Snaak is not your child’s building block toy

editors-choiceThe Premise. Lego lovers, rejoice! This new interlocking toy is going to be one of the coolest inventions of this century. Legos have held their place in the toy-building history, but it’s time to develop something new for a generation of kids who live on computers.

The Product. The Snaak is made up of 64 interlocking transparent cubes that can be arranged in thousands of different shapes. By twisting and turning each cube, you can create almost infinite designs, and transform the blocks from one shape to the other very easily. They used the number 64 because it is the first number that is both a perfect square (8×8) and a cube (4x4x4). This leads to the many, many possible combinations of shapes. They supply the mathematical forum that tells the user how there are more possible combinations of this toy than there are atoms in the universe.

The Pitch. This Kickstarter video is made entirely out of stop-motion, which is essentially a series of still photographs run together very quickly. This really shows off a lot of different shapes, and because it is a black background with just the product and the hands, it really showcases the Snaak. However, the photos move very fast, so it’s difficult to tell exactly how you would move the pieces to configure the shapes. That being said, it does make you want to get your hands on one and play with it.
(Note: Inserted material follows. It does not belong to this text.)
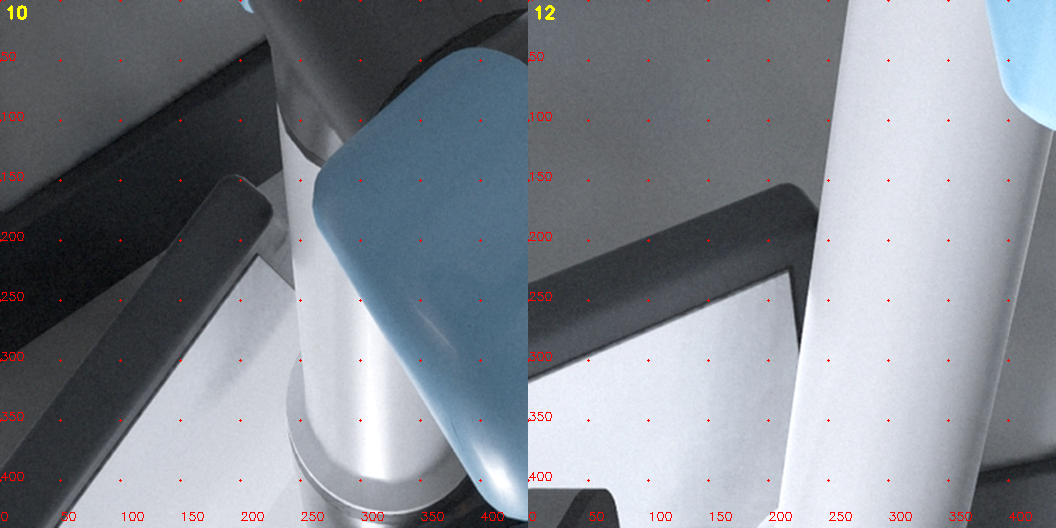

The Perks. Beyond the $25 early bird special, you can donate $45 and get a multi-colored Snaak (and pick the order of the colors), and for $100, you receive five of the Snaak sets. This toy is complex enough that it will entertain kids who are used to playing computer games, and you won’t be losing all of the pieces. This is also great for adults who like to do Rubiks’ Cube type toys that love the complexity and kinesthetic properties of toys like this.

The Potential. Snaak has broad appeal and even some potential prototyping functionality beyond its entertainment value. It’s easy to see it showing up in a wide range of retailers from Brookstone to Toys R Us. One gets the sense that once people get a taste of Snaak, they may be back for seconds!